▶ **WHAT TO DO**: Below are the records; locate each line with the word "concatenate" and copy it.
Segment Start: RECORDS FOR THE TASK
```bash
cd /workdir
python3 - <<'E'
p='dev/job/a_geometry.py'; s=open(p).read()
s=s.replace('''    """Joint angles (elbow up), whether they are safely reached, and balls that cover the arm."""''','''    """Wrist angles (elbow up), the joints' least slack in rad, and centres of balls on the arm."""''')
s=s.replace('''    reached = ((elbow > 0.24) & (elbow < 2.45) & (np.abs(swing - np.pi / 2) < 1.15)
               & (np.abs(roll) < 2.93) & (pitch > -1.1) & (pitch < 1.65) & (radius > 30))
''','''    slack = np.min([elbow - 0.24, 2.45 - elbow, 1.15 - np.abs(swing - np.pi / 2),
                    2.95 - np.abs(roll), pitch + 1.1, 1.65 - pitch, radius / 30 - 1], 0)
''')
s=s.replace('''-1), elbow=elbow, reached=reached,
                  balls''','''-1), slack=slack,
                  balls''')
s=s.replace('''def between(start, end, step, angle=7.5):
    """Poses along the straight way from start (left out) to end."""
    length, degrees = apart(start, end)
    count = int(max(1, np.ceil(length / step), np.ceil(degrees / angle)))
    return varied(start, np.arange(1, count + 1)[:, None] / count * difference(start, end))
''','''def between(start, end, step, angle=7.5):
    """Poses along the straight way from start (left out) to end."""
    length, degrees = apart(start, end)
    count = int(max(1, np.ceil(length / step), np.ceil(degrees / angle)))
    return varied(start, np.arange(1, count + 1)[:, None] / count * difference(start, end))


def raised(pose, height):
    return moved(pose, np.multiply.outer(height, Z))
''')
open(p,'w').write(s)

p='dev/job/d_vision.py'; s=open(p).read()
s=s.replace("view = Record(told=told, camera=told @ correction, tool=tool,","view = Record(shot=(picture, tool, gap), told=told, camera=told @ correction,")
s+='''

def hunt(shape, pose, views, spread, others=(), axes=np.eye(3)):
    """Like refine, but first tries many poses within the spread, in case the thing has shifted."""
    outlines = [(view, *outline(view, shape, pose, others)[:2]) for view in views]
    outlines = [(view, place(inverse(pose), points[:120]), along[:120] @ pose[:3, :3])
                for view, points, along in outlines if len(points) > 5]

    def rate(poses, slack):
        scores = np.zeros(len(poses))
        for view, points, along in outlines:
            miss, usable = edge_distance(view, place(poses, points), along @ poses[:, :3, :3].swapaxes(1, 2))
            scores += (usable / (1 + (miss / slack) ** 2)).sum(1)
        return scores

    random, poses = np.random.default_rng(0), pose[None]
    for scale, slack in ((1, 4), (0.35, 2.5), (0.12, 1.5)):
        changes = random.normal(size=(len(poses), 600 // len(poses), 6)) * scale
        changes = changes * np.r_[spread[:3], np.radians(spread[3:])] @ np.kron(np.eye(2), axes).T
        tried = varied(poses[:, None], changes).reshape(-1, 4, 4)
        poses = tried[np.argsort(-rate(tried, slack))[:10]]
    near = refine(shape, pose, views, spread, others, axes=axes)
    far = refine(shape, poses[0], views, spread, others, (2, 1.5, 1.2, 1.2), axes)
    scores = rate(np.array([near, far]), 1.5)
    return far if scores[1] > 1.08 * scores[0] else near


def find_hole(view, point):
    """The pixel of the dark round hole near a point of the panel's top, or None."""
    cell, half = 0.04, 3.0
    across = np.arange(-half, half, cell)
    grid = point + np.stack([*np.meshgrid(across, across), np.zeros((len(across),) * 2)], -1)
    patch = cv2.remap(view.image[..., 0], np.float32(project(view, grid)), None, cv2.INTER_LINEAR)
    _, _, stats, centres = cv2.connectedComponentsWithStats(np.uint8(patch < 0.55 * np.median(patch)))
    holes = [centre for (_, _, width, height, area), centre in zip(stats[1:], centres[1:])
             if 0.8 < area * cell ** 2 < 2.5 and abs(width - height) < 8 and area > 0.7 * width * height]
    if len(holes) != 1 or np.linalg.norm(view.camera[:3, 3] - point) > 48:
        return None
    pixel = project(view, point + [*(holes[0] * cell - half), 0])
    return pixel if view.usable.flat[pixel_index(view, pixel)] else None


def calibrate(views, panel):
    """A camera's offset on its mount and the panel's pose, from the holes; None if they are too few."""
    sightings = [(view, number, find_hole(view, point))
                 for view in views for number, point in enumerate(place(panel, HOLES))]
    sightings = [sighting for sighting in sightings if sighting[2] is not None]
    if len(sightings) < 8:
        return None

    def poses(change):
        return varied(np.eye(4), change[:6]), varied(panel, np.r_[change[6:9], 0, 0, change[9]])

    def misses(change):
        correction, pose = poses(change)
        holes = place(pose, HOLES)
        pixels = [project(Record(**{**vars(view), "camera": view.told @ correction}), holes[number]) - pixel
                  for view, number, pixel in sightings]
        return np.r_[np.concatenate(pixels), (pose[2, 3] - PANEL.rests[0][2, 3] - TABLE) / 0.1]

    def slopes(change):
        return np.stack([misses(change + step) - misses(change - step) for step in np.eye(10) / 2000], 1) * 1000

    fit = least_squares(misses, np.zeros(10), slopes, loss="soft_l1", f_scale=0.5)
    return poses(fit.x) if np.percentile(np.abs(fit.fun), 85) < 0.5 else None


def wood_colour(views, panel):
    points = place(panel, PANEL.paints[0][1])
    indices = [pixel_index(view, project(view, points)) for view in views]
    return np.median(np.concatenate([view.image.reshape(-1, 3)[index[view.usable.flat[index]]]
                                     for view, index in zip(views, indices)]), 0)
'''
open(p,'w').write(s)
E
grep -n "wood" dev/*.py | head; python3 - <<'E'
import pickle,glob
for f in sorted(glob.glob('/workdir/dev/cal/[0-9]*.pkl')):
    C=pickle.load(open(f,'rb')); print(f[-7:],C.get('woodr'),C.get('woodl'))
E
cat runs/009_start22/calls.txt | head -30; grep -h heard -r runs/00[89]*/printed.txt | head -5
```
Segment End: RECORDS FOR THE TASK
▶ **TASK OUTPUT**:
        return np.r_[np.concatenate(pixels), (pose[2, 3] - PANEL.rests[0][2, 3] - TABLE) / 0.1]
    return np.median(np.concatenate([view.image.reshape(-1, 3)[index[view.usable.flat[index]]]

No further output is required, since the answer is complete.